Explanation: Each key is limited independently. For 'a', requests at 1 and 2 are allowed, so the request at 3 is denied. At time 4 for 'a', timestamp 1 has expired because the window is (1, 4], so that request is allowed. Key 'b' follows the same logic independently.

Input: (3, 10, [])

Expected Output: []

Explanation: No requests means no decisions to return.

Input: (1, 1, [('x', 100), ('x', 100), ('x', 101), ('x', 101)])

Expected Output: [True, False, True, False]

Explanation: With limit 1 and window 1, only one allowed request can exist in (t - 1, t]. The second request at time 100 is denied. At time 101, the request from 100 has expired because 100 <= 101 - 1, so one request is allowed again; the next request at 101 is denied.

Solution

from collections import defaultdict, deque

def solution(limit, window, requests):
    buckets = defaultdict(deque)
    result = []

    for key, timestamp in requests:
        q = buckets[key]
        cutoff = timestamp - window

        while q and q[0] <= cutoff:
            q.popleft()

        if len(q) < limit:
            q.append(timestamp)
            result.append(True)
        else:
            result.append(False)

    return result

Time complexity: O(r) total, amortized O(1) per request, where r is the number of requests.

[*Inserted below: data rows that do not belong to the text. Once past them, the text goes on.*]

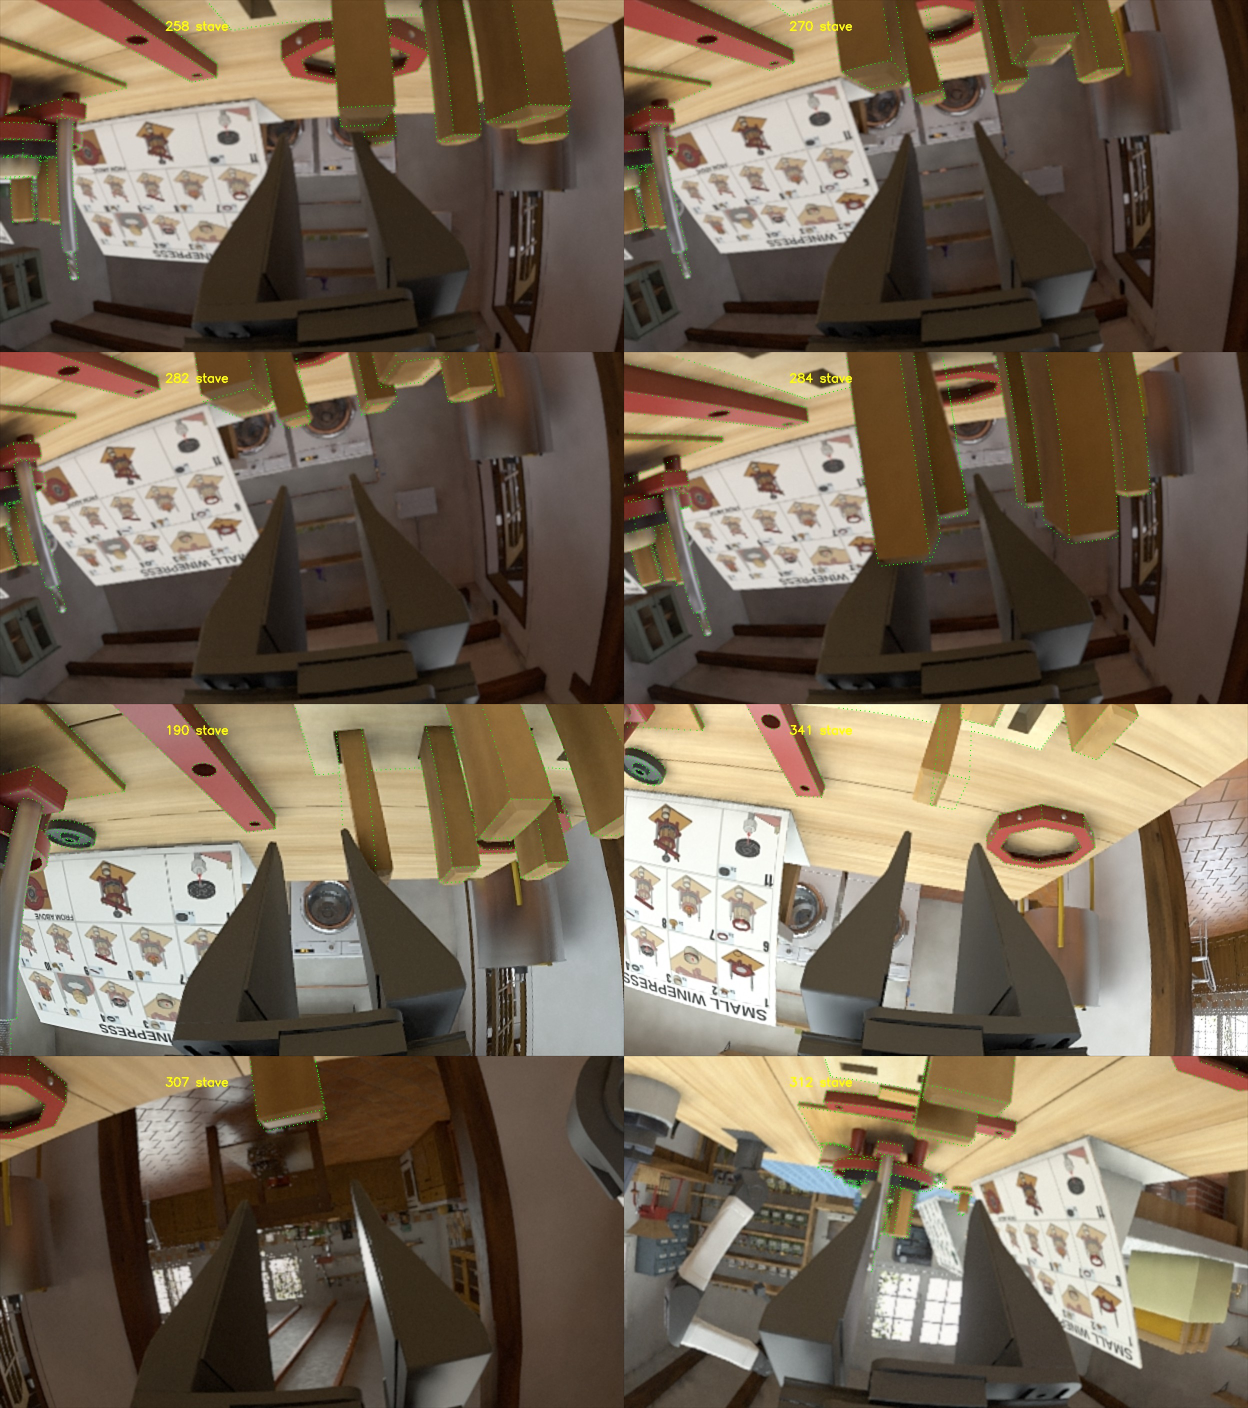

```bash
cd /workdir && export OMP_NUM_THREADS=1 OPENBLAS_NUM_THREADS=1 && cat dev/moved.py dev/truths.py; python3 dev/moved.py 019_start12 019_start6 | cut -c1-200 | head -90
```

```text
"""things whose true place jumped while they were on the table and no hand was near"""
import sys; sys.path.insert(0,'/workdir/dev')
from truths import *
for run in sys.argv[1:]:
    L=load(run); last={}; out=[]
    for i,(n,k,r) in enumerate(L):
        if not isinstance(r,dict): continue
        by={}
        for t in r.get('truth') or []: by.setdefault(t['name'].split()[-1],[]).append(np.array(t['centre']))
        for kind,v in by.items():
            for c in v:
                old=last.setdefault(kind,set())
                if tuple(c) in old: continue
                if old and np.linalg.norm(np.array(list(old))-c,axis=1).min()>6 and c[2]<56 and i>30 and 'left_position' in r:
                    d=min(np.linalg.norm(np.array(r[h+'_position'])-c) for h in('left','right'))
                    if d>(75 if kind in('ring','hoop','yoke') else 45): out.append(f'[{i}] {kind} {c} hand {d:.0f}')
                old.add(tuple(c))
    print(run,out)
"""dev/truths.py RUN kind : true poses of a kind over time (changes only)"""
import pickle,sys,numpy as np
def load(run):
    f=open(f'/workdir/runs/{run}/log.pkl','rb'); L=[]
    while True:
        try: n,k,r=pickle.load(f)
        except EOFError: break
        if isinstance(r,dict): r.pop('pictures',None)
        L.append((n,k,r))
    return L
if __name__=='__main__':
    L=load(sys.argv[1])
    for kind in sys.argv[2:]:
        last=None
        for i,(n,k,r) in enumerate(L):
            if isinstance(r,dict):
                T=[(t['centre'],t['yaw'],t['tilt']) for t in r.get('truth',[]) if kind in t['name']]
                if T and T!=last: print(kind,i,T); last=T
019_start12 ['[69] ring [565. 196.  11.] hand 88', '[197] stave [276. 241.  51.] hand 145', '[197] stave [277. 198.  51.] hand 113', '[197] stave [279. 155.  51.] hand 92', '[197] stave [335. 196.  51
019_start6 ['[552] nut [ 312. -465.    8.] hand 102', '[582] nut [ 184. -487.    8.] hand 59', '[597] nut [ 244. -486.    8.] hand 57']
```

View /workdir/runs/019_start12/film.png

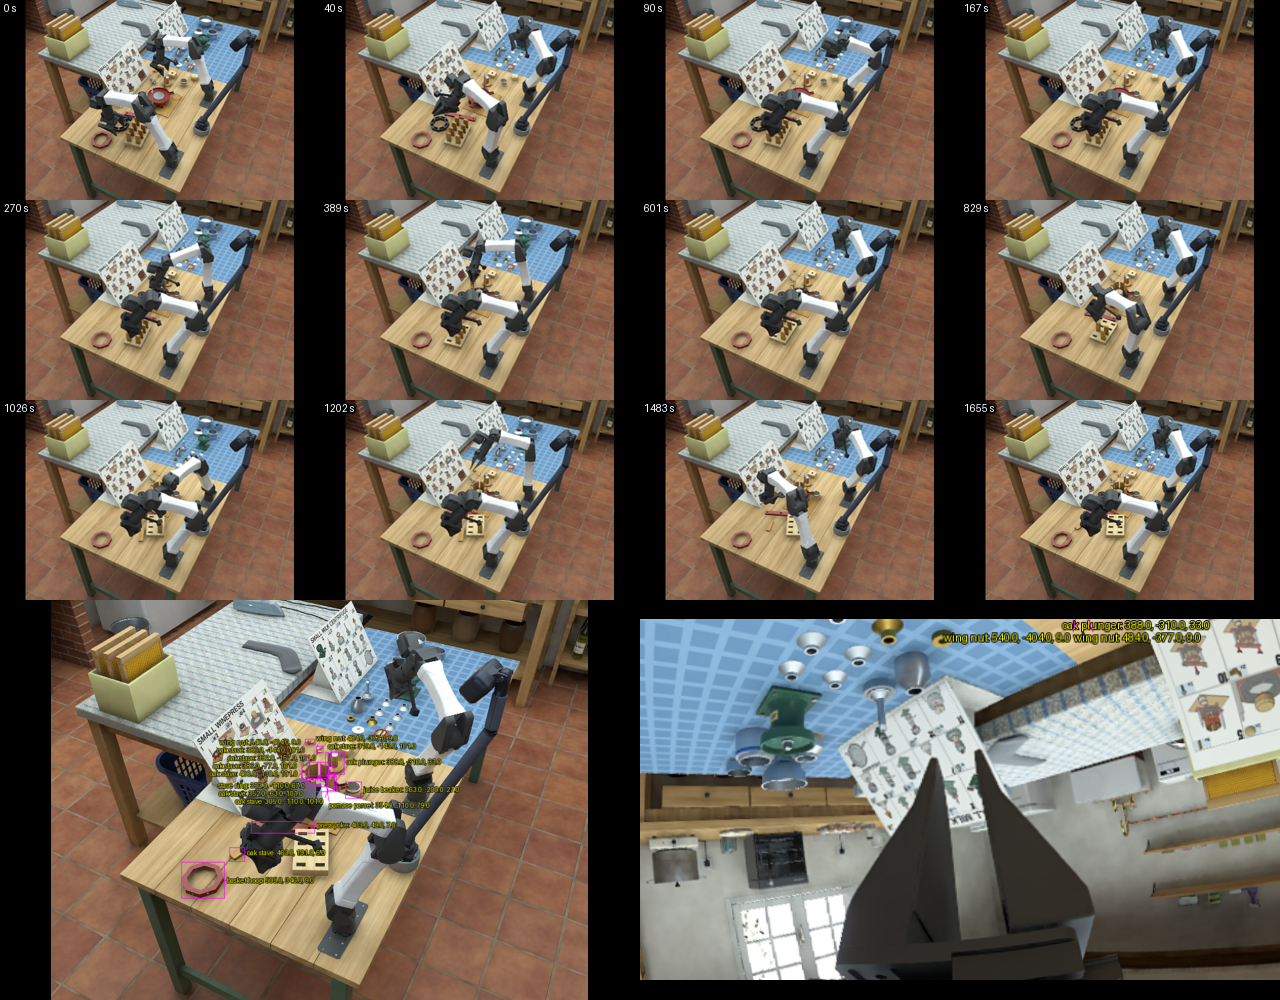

Space complexity: O(a), where a is the number of allowed timestamps currently stored across all keys.

Hints

Use a hash map from key to a queue/deque of timestamps that were actually allowed for that key.
Before checking a new request at time t, remove all timestamps <= t - window from that key's deque.

Quick Overview

This question evaluates a candidate's ability to implement a sliding-window rate limiter, emphasizing time-based algorithms, per-key state management, and efficient data-structure choices to achieve near-O(1) operations.